Lawrence Person's BattleSwarm Blog 3/13/2021
Glenn Greenwald appeared before the House Subcommittee on Antitrust, Commercial and Administrative Law yesterday on the threat big tech monopolies pose to free speech. Here’s his opening statement
https://www.youtube.com/watch?v=2-CCjzULfyQ&t=2s Over the last several years, my journalistic interest in and concern about the dangers of Silicon Valley’s monopoly power has greatly intensified– particularly as wielded by Facebook, Google, Amazon and Apple. The dangers posed by their growing power manifest in multiple ways. But I am principally alarmed by the repressive effect on free discourse, a free press, and a free internet, all culminating in increasingly intrusive effects on the flow of information and ideas and an increasingly intolerable strain on a healthy democracy.

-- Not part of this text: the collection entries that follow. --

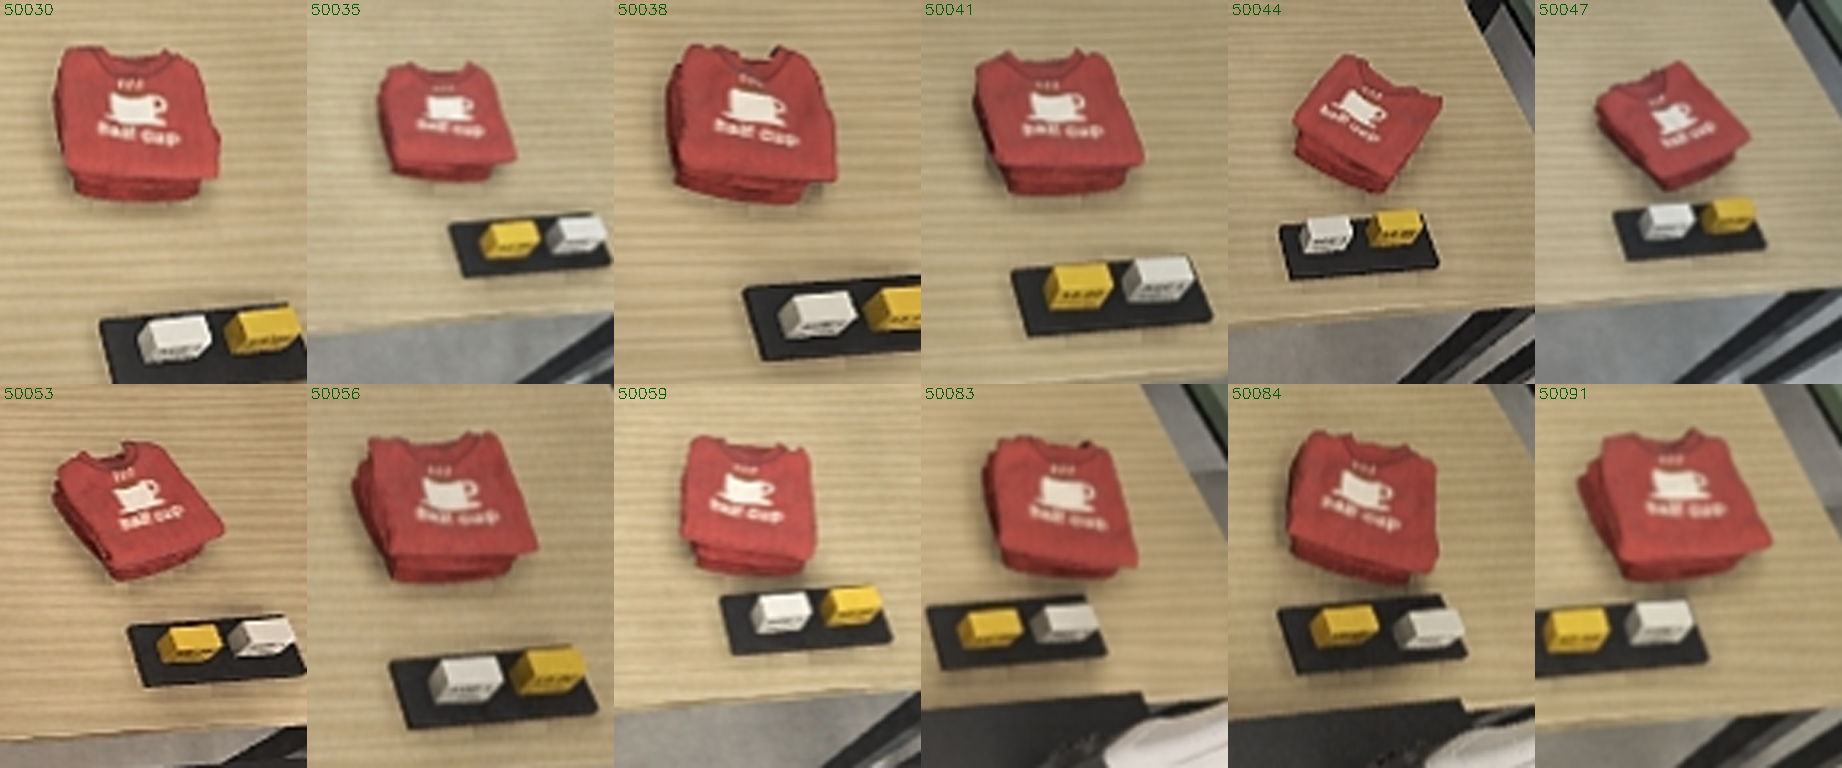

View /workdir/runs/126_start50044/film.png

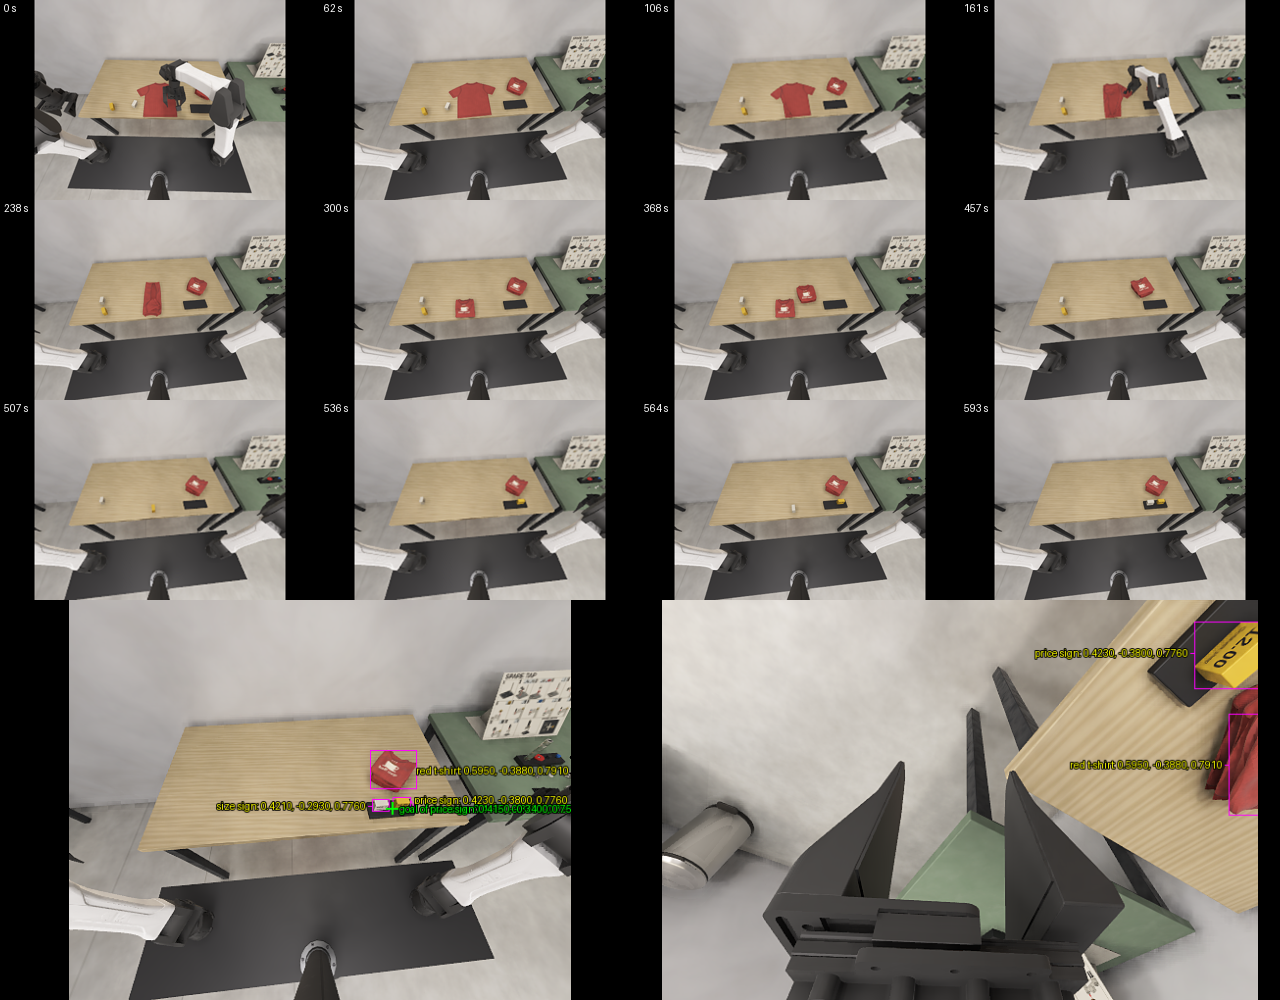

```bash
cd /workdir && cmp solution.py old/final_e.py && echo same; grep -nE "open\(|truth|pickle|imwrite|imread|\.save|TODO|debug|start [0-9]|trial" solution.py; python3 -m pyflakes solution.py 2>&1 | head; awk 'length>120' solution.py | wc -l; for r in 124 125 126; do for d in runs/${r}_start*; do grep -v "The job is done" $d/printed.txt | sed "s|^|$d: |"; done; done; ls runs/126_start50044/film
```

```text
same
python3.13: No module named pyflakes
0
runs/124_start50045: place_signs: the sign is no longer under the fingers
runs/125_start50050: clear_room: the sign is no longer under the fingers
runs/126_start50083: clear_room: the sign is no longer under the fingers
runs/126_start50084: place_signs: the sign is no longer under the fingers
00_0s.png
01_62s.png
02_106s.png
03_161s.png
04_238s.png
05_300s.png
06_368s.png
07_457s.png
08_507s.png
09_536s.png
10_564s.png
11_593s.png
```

The three incidents he sites are the suppression of the
Hunter Biden laptop story, the de-platforming of President Trump following the January 6 riot, and the abusive use of monopoly power to suppress Parler:
Critics of Silicon Valley power over political discourse for years have heard the same refrain:if you don’t like how they are moderating content and policing discourse, you can go start your own social media platform that is more permissive. Leaving aside the centuries-old recognition that it is impossible,by definition, to effectively compete with monopolies, we now have an incident vividly proving how inadequate that alternative is.
Several individuals who primarily identify as libertarians heard this argument from Silicon Valley’s defenders and took it seriously.They set out to create a social media competitor to Twitter and Facebook — one which would provide far border free expression rights for users and, more importantly, would offer greater privacy protections than other Silicon Valley giants by refusing to track those users and commoditize them for advertisers. They called it Parler, and in early January, 2021, it was the single most-downloaded app in the Apple Play Store. This success story seemed to be a vindication for the claim that it was possible to create competitors to existing social media monopolies.